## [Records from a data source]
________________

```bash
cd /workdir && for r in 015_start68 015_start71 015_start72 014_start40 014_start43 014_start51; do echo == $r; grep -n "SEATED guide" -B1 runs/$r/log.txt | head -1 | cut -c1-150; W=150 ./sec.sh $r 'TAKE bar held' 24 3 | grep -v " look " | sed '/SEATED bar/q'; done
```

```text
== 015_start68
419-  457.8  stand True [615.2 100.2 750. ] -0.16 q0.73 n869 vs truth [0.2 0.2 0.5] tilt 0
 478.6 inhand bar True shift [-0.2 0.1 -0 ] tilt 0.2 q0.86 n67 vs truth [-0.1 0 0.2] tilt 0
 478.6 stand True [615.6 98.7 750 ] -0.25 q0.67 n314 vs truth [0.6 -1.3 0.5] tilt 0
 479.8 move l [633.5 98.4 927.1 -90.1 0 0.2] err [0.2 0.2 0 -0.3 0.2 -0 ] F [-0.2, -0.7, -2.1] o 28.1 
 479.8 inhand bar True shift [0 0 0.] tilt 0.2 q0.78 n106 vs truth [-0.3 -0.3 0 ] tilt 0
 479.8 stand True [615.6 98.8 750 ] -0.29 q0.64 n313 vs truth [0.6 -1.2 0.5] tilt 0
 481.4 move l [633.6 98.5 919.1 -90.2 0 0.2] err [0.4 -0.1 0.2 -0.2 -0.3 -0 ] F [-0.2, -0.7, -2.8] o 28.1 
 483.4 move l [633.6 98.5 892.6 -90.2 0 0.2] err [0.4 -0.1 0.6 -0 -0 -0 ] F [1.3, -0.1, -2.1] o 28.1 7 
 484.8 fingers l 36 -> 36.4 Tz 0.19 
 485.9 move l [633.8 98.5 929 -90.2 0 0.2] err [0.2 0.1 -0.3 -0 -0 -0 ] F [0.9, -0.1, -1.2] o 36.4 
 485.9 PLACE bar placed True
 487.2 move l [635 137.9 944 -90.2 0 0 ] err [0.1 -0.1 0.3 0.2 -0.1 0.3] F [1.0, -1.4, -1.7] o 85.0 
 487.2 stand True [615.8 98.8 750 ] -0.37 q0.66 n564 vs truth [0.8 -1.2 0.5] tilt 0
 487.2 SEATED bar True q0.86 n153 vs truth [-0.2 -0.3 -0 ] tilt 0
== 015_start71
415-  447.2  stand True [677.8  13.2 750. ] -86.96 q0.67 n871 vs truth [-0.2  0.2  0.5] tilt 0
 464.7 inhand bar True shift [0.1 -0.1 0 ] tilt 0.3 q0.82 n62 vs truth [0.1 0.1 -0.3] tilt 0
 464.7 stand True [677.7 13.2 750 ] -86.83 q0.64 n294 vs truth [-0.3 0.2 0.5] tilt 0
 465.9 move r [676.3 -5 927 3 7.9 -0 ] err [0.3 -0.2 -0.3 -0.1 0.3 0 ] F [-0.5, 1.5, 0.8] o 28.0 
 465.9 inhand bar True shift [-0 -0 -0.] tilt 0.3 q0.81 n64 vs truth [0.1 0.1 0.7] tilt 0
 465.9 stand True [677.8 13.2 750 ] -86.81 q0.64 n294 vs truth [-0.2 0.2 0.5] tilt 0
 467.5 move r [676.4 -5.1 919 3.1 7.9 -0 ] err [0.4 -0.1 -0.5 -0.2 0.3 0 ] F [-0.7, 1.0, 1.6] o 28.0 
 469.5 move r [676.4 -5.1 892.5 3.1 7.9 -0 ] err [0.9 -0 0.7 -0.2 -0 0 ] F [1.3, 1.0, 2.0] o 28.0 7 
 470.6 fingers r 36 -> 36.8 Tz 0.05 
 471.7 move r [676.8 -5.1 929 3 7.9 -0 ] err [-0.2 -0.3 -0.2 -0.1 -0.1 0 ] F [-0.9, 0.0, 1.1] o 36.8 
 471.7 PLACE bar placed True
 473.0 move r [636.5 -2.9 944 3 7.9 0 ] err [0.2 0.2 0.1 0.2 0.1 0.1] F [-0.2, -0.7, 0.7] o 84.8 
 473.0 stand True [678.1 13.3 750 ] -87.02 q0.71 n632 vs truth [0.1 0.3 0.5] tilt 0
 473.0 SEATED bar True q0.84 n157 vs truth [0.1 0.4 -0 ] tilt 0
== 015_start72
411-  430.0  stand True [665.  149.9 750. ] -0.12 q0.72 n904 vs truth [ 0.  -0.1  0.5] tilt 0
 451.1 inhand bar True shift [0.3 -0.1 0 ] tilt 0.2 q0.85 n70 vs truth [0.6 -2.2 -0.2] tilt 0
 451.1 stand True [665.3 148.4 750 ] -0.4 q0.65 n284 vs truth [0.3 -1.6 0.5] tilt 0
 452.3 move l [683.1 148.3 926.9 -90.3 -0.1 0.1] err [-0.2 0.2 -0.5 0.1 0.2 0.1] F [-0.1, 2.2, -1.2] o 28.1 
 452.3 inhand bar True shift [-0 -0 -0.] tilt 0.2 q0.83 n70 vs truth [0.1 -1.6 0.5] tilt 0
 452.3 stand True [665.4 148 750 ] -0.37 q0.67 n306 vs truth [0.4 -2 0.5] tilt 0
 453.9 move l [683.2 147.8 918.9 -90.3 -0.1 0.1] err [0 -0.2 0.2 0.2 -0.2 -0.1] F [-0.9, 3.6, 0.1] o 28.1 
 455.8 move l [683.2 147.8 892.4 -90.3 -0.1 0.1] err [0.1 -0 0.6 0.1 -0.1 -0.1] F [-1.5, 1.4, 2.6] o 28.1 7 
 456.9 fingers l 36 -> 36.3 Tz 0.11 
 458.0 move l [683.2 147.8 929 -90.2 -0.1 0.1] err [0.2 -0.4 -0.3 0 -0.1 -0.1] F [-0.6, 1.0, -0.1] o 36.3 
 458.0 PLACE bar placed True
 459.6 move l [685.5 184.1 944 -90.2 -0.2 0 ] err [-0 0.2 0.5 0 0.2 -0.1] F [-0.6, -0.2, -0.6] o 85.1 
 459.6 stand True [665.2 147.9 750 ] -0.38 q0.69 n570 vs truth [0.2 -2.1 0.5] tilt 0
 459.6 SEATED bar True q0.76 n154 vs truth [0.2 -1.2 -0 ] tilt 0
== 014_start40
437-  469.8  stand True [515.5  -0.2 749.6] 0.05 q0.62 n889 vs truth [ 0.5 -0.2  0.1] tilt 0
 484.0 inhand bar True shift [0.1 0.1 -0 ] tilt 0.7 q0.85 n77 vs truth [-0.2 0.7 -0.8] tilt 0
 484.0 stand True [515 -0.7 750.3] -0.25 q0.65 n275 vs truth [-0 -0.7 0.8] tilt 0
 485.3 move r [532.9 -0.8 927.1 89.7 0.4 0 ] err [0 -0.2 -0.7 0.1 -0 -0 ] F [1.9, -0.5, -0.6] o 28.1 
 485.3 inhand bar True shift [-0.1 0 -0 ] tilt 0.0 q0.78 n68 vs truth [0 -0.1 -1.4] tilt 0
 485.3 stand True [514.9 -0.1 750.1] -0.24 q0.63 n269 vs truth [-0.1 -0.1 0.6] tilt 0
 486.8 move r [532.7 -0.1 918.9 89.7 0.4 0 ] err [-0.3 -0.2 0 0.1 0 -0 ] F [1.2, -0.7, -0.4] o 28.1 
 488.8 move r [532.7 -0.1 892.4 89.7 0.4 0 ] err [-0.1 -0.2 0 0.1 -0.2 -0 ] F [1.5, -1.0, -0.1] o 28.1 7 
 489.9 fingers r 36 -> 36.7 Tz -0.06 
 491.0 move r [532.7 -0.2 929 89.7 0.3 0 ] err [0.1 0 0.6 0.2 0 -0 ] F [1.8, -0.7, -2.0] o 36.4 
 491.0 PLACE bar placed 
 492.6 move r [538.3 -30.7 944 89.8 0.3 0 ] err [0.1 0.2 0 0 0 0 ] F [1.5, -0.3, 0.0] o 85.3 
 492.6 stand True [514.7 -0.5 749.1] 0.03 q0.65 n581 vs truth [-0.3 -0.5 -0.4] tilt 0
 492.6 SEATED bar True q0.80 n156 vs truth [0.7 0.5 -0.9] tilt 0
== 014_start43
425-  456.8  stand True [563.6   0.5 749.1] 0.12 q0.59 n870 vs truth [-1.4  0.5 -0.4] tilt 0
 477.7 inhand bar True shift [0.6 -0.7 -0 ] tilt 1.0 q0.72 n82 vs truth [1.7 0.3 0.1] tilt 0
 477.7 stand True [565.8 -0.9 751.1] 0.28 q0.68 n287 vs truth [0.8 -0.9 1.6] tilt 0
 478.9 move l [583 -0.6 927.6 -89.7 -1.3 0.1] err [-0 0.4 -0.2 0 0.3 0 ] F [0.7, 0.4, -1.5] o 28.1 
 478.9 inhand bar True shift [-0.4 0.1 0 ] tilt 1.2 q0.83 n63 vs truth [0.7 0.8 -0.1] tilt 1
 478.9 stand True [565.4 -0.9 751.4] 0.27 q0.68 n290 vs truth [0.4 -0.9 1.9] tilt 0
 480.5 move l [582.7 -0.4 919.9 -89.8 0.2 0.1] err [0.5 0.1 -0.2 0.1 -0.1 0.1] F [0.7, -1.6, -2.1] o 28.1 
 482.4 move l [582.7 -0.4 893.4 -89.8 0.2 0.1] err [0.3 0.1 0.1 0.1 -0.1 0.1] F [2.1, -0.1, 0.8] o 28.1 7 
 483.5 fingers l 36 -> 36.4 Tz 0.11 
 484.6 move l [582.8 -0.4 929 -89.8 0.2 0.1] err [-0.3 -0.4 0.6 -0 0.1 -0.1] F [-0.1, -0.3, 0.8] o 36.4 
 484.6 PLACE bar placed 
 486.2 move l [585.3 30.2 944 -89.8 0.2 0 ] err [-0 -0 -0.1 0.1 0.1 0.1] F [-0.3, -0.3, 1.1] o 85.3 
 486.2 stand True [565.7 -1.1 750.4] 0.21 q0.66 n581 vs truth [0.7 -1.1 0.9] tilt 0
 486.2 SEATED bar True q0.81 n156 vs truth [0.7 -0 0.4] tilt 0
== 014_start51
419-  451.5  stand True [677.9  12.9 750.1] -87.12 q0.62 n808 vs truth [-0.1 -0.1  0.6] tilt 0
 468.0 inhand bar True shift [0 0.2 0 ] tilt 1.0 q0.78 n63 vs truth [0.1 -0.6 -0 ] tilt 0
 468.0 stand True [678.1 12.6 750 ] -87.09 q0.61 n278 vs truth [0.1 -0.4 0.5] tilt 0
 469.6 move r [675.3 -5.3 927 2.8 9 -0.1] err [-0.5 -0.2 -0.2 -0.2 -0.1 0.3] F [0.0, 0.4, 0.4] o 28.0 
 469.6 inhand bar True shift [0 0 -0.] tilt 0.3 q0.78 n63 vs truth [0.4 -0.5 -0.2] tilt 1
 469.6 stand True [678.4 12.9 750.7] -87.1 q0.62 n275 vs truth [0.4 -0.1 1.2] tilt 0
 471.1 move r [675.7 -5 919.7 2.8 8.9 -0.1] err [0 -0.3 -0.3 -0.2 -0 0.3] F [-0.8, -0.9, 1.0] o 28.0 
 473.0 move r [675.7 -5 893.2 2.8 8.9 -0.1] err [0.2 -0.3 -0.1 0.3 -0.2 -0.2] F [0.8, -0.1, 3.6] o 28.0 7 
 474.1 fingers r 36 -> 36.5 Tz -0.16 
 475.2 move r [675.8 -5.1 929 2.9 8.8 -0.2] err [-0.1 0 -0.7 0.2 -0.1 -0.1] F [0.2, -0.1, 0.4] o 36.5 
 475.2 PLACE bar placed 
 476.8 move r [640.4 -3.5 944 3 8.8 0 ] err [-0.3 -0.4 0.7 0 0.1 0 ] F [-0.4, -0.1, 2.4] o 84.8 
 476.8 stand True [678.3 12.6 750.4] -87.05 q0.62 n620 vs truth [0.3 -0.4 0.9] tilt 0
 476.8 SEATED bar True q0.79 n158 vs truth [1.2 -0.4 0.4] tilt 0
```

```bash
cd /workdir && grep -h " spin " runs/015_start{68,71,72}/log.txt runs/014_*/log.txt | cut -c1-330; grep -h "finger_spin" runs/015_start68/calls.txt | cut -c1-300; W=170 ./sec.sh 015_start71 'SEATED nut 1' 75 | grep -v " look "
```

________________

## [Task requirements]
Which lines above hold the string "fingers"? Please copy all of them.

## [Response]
 484.8 fingers l 36 -> 36.4 Tz 0.19 
 470.6 fingers r 36 -> 36.8 Tz 0.05 
 456.9 fingers l 36 -> 36.3 Tz 0.11 
 489.9 fingers r 36 -> 36.7 Tz -0.06 
 483.5 fingers l 36 -> 36.4 Tz 0.11 
 474.1 fingers r 36 -> 36.5 Tz -0.16 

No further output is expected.